Windfall for Wiese but slim pickings for minorities if Pepkor delists
Retailer Pepkor announced on Thursday last week that it had received a takeover offer of R10 per share, valuing the group at R2.1 billion, that, if implemented, would see the group delist from the JSE Securities Exchange.
Pepkor, which owns Pep Stores, Ackermans and Best & Less in Australia, has had a strong following among individual and institutional shareholders, who have been patient with the group during years of poor performance and costly restructuring. Just as the recovery corner has been successfully negotiated, a surreptitious scheme has been conjured up to jettison the long-suffering minorities at what appears to be a humiliatingly low price. The offer has been made by Newco and is underwritten by Brait and Old Mutual. Newco will have three other shareholders - Pepkor management, an empowerment partner and Pepkor shareholder Christo Wiese.
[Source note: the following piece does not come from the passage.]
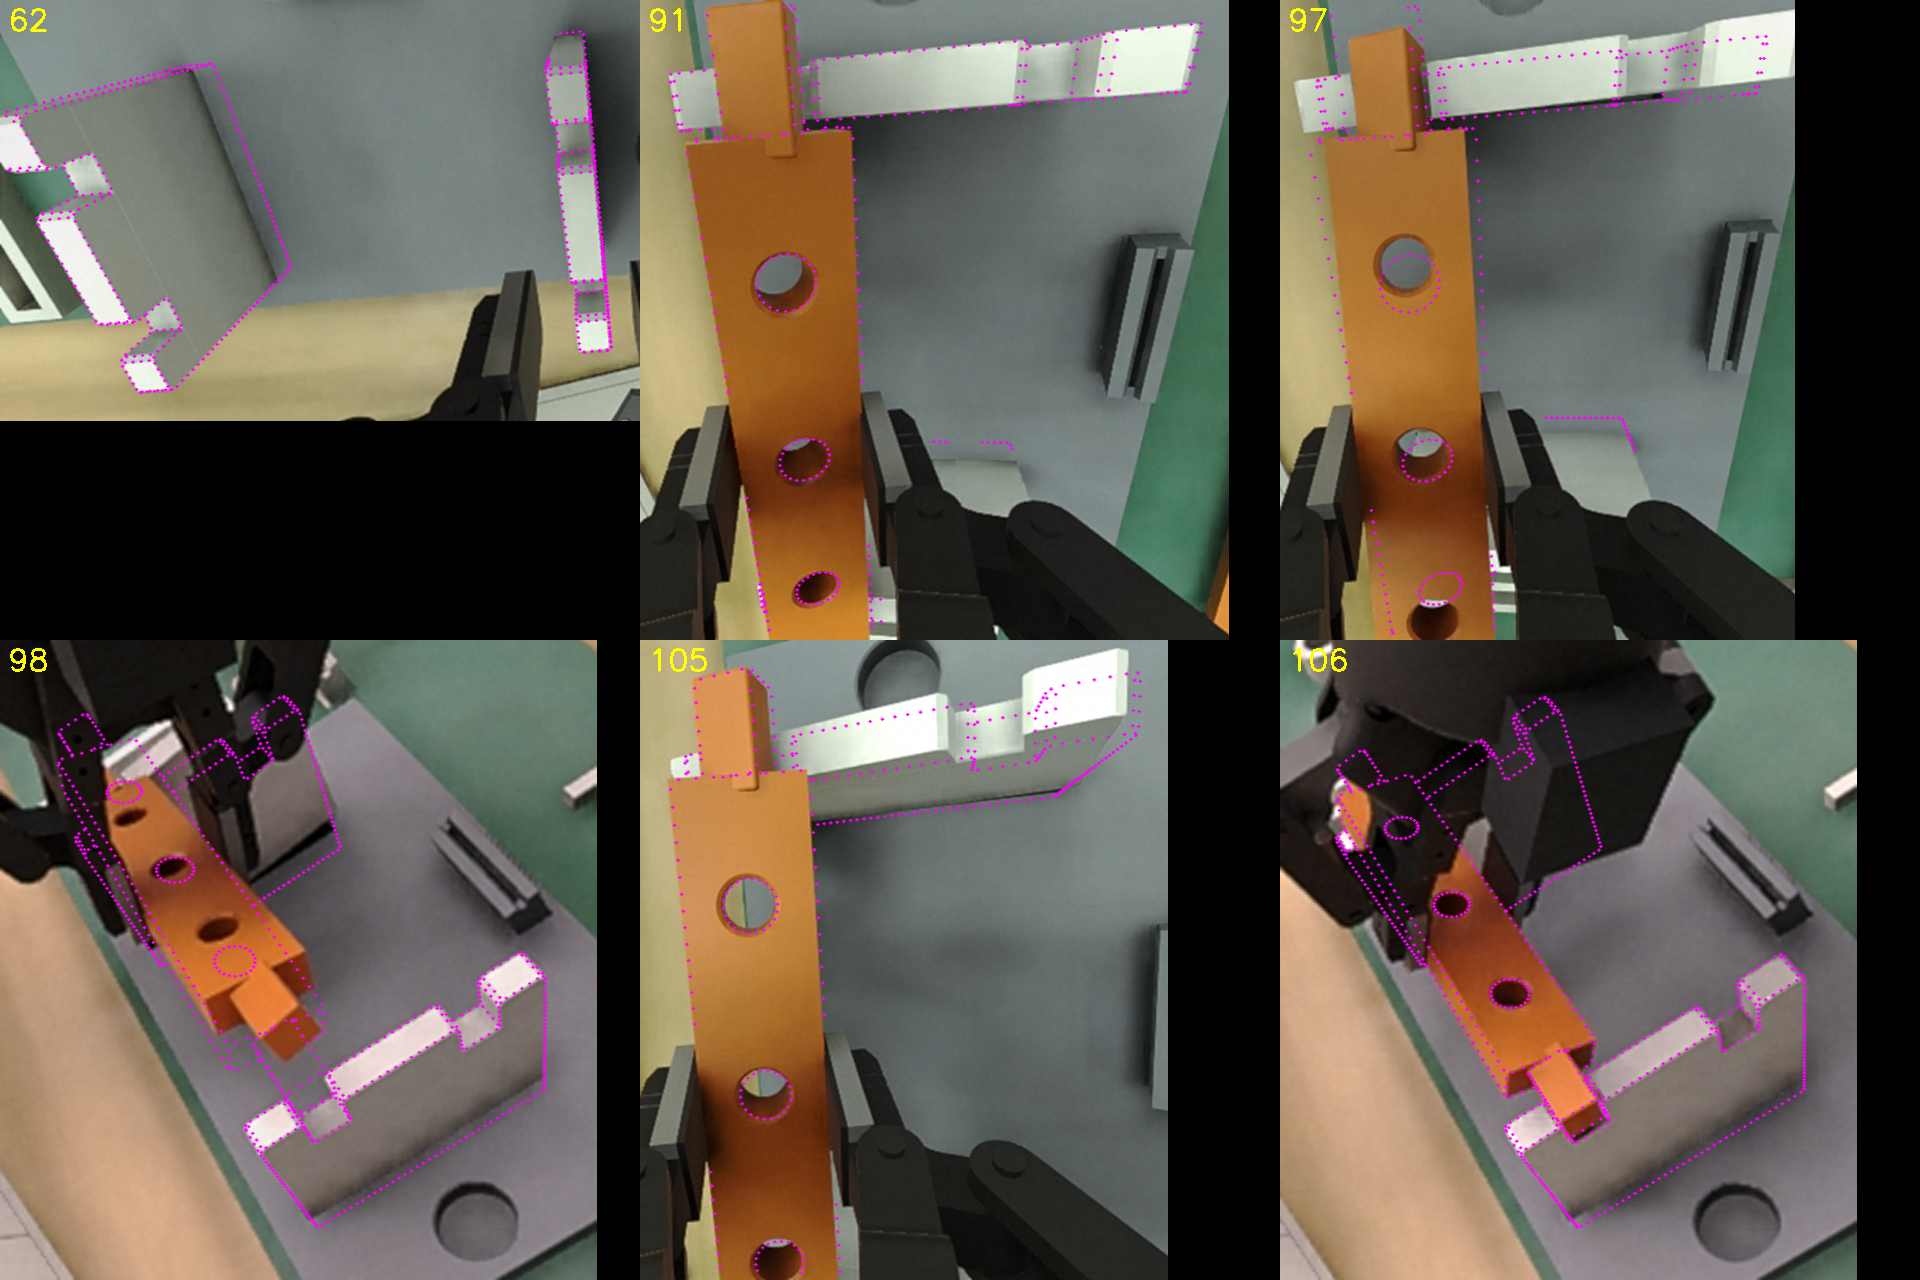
The share has performed relatively well over the past year, rising from R4 last August to the current R9.90. With Pepkor performing significantly better at the operating level, investors were expecting further price appreciation to come.
There is certainly one investor that the proposed deal suits very well indeed. This is none other than the controlling shareholder - Wiese. Pepkor's latest annual report reveals that he owns 47 million-odd shares for which he will receive about 28.7 million shares in Newco. Added to this, Wiese will receive R33 million in cash and 33 million additional Newco shares for his holding of 91.9 million non-convertible, non-participating, non-transferable redeemable no par value preference shares. This is a handsome reward for an investment (in the preference shares) that, according to the annual report, cost a paltry R92 000.
From information provided in the annual report, the preference shares are not convertible into shares of any other class, are not entitled to participate in profits or dividends, but are entitled to a vote at any company meeting. The preference shares are redeemable in relation to the extent that the shareholder disposes of his interest in the ordinary shares of the company. All issued preference shares are fully redeemable should the shareholder's interest in the ordinary shares become less than 10 percent. The preference shareholder will receive R33.3 million in cash in respect of the loss of voting rights and Newco will issue 33.3 million shares to discharge the preference consideration. Wiese will ultimately have a stake of about 33 percent in Newco.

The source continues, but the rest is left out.